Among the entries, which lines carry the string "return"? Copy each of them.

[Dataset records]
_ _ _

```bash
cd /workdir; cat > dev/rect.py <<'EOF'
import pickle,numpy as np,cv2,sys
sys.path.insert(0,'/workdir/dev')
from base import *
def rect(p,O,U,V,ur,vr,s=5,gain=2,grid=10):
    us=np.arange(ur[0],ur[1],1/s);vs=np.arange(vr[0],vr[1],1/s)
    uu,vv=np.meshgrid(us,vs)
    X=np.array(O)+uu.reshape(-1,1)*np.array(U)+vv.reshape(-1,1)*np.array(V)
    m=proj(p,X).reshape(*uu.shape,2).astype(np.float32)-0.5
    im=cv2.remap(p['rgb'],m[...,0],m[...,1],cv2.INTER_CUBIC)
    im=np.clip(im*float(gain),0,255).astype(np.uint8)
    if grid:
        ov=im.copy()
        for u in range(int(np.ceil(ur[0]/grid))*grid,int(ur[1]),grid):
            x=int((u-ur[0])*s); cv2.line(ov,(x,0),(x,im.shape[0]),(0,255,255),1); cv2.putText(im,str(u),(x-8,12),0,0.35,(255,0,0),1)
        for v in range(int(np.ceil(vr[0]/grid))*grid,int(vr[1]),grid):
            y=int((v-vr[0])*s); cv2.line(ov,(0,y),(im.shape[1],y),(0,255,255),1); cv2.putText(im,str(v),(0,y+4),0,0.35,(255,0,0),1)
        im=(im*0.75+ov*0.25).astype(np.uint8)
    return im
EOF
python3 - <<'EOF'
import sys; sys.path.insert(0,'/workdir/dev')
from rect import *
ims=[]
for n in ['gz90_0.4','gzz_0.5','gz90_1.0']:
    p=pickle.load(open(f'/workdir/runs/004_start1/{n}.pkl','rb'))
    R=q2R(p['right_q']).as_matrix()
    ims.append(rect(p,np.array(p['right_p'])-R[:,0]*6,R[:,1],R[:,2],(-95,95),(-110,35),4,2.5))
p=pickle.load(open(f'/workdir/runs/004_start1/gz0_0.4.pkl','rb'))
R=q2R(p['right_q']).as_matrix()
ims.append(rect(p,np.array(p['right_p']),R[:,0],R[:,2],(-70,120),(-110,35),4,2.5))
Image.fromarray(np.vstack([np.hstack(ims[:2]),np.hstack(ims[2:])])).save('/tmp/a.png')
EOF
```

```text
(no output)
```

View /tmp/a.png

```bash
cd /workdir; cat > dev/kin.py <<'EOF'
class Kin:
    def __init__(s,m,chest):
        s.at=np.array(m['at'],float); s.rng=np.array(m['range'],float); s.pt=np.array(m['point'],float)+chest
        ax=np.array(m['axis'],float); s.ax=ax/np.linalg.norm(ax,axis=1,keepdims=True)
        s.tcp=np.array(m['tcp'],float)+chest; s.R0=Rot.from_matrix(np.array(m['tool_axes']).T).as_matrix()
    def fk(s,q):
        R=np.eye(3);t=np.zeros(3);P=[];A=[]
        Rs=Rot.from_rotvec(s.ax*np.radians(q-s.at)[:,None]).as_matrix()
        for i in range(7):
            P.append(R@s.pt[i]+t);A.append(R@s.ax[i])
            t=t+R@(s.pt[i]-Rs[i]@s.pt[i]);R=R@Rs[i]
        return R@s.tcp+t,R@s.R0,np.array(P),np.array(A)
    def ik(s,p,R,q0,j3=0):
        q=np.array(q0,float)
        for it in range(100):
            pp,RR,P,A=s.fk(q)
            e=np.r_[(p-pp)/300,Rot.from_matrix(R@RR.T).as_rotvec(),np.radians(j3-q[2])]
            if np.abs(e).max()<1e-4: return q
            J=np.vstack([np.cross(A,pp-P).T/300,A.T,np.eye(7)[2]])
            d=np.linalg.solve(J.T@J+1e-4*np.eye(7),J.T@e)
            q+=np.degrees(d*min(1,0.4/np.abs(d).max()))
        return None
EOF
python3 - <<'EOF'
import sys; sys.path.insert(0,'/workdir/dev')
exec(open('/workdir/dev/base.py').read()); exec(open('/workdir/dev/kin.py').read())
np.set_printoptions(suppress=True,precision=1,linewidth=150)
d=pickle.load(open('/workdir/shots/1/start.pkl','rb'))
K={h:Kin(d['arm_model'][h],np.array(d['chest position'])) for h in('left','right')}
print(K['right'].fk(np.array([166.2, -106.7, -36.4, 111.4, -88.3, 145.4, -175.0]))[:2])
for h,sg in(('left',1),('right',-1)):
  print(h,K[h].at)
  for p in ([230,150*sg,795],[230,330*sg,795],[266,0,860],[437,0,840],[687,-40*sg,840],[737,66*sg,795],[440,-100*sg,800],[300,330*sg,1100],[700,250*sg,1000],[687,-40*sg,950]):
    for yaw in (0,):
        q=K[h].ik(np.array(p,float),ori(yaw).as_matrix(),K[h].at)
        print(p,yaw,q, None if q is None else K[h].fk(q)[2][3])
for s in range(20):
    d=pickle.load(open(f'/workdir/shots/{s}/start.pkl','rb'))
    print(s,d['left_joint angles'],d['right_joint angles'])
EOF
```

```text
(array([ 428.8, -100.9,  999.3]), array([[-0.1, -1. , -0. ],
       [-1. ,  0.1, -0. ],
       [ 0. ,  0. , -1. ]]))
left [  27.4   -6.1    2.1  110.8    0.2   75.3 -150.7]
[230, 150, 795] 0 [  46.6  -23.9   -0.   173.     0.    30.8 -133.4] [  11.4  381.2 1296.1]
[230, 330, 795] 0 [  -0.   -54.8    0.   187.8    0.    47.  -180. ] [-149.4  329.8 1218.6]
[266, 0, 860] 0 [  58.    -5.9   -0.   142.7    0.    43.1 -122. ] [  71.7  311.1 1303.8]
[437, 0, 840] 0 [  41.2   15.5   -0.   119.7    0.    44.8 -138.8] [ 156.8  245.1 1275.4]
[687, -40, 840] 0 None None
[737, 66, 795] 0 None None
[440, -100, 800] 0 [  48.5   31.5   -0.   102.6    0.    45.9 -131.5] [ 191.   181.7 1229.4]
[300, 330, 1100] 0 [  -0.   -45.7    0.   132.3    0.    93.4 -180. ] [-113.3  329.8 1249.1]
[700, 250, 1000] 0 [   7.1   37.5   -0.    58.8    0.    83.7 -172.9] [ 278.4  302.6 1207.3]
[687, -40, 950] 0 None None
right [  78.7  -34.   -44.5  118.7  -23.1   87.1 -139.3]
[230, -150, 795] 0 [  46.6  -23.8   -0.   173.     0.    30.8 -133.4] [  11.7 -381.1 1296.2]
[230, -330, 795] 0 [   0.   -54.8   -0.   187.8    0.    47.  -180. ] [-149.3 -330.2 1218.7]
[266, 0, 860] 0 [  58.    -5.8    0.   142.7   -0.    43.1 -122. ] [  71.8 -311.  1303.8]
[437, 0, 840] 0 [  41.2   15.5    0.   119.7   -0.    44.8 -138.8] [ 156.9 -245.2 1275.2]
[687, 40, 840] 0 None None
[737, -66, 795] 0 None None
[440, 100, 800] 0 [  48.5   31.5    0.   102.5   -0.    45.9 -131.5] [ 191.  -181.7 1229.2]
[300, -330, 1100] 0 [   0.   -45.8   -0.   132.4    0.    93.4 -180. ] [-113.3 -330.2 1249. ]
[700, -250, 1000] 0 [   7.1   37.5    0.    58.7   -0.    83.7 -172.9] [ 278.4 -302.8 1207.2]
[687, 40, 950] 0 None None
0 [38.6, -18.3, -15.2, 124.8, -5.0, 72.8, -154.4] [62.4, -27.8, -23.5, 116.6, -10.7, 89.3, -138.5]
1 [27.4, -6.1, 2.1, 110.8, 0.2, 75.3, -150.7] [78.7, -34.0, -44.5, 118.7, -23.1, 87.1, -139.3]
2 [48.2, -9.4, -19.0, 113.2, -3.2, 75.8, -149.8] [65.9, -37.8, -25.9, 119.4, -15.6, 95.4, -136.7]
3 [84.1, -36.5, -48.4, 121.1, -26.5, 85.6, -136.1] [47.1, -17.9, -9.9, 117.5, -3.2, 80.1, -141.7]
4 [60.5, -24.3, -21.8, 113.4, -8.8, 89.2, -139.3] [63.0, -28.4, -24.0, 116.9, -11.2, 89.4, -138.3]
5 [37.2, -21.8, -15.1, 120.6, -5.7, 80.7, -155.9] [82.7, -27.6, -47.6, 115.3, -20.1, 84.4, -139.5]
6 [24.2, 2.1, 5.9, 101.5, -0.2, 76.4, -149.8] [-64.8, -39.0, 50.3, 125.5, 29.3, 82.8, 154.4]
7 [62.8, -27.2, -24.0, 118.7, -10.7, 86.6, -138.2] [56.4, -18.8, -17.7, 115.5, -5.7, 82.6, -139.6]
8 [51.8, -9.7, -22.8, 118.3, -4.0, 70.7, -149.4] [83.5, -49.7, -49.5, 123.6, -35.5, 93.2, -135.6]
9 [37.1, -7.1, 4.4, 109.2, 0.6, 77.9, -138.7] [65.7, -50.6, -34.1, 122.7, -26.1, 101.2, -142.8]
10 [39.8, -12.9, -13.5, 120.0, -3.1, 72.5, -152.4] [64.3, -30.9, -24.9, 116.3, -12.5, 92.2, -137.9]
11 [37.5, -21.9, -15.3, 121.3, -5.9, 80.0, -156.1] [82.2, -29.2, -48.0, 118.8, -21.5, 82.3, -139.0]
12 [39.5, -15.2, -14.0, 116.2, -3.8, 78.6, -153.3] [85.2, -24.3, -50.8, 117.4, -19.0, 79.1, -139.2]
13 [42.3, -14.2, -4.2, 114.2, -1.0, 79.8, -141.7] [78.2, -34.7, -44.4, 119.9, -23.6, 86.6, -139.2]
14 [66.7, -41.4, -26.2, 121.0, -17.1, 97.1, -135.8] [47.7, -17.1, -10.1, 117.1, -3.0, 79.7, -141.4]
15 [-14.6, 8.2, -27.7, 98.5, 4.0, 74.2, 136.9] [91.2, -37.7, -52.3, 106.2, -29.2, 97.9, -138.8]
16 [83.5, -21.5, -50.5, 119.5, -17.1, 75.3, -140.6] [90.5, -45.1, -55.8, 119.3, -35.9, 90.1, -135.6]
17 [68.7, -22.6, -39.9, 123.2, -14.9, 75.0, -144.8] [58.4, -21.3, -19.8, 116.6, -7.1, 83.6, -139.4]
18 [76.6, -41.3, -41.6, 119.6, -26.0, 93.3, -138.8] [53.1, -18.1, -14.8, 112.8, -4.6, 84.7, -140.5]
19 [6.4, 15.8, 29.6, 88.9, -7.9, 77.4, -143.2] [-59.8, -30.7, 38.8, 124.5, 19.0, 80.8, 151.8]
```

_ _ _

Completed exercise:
    return im
        return R@s.tcp+t,R@s.R0,np.array(P),np.array(A)
            if np.abs(e).max()<1e-4: return q
        return None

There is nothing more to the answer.